2) Expectation. Parents who have been saving for some amount of time to put their child through college push their children into an education. Sometimes dictating the education they receive and in what discipline. Further exacerbating this problem is the fact that a young adult entering an education program will have no internal drive to succeed. All goals have been set externally and there is a recipe for disaster.

3) Next. Students who have this view of education think that college is next after high school. They have never considered what might happen other than college, but they know the next step is college or University. Unfortunately when they arrive they find out that higher education is not programmed like high school and they flounder for some period of time looking for a path.

This may seem like dire criticism but it really is not. Where in the past the student might take a year or two off to make money for University they enter sometimes days after graduation from high school. In some cases students are taking college classes alongside their high school classes. With some students, and especially non-traditional or adult learners, they have a complete other set of goals. The goals though are pretty much centered around money.

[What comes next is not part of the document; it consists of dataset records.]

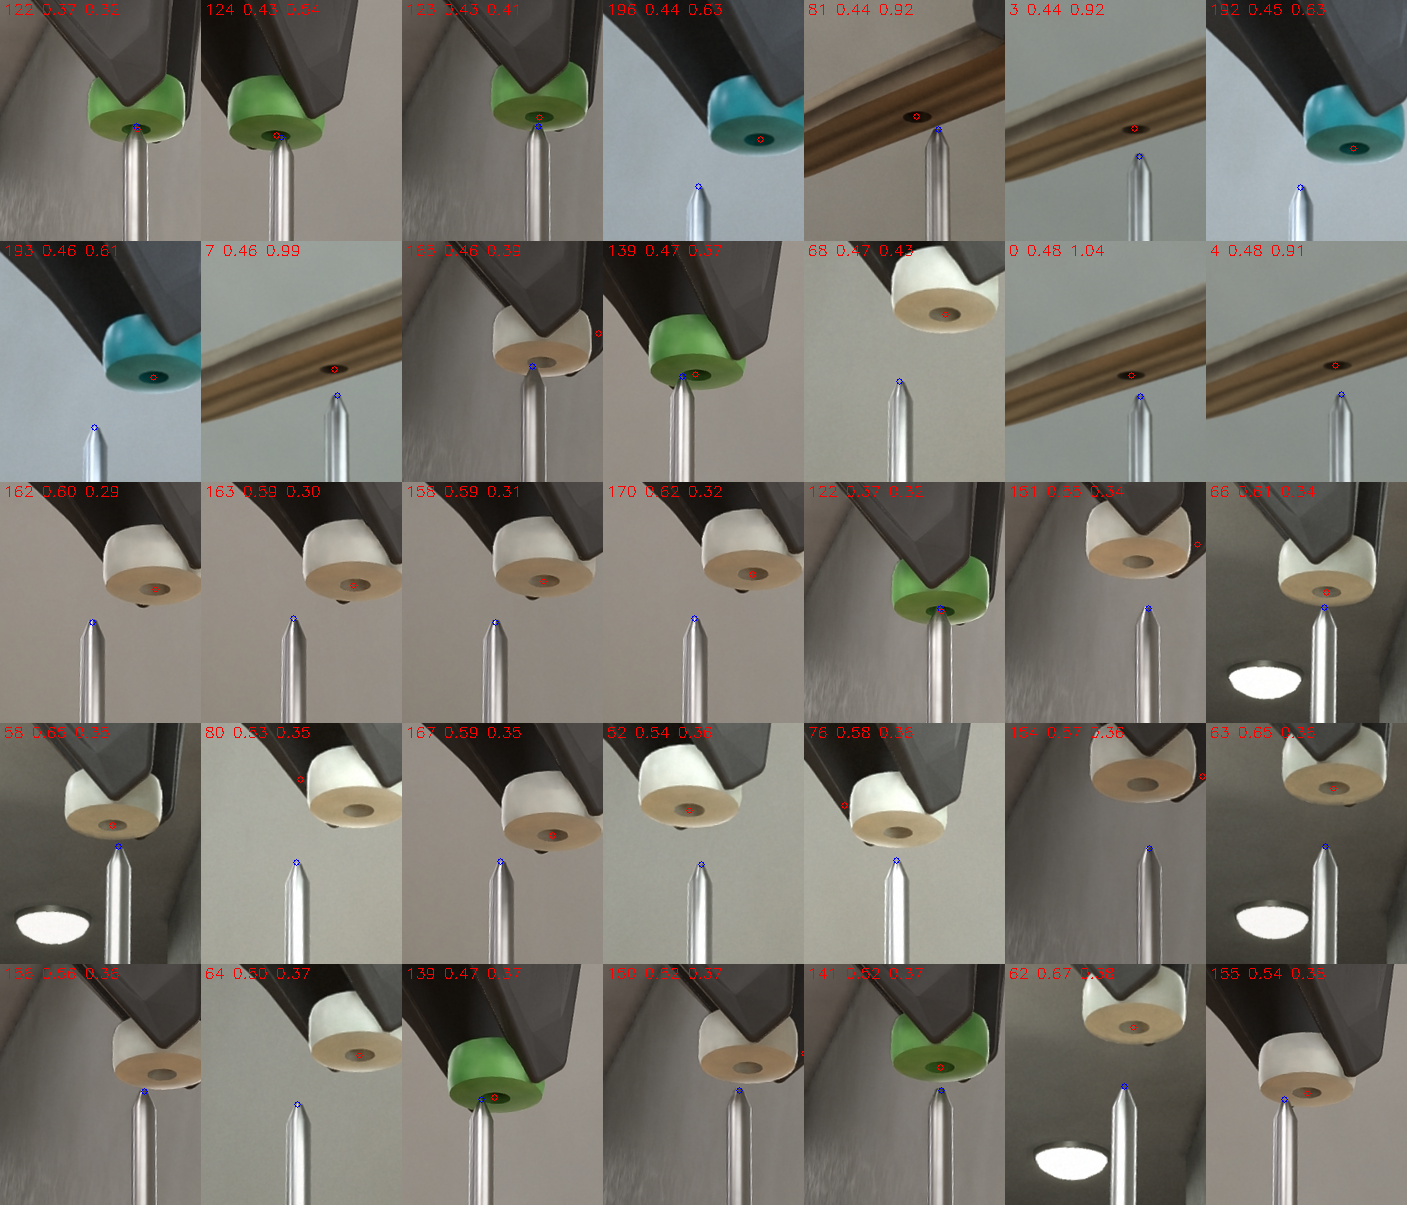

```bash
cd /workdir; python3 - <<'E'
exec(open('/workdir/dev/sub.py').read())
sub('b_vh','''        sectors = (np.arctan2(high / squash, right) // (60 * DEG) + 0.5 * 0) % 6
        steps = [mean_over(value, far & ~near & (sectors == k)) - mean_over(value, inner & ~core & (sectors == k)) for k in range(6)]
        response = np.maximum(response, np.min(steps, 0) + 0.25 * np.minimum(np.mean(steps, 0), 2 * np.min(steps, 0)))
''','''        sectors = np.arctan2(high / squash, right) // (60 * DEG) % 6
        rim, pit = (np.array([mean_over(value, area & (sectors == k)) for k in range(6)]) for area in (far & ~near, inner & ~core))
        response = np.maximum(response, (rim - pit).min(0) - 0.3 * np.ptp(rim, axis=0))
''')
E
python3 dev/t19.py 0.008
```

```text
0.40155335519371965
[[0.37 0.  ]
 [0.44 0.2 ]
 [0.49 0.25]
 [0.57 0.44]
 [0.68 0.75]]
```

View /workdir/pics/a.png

The problem is that for discipline specific students are looking for training and not an education. They have a very applied goal towards a job or career field and they want whatever it takes to get that job. Not a bad goal but in an environment of screaming fast technological events much of what a student learns in four years is outdated by the end of their program. The more applied a program the less flexible that program almost as a rule. The more theoretical a program the more basics a student can learn and take out into the world and apply as knowledge. Training and education are not synonyms. Training is a vocational effort that allows for students get into a career with very specific expectations. Education is about the theory and application follows based on the principles rather than a technology. As an example I can train you to use a wrench, and a very good wrench user can likely make a new wrench, but a really good wrench designer can use the wrench AND make it better.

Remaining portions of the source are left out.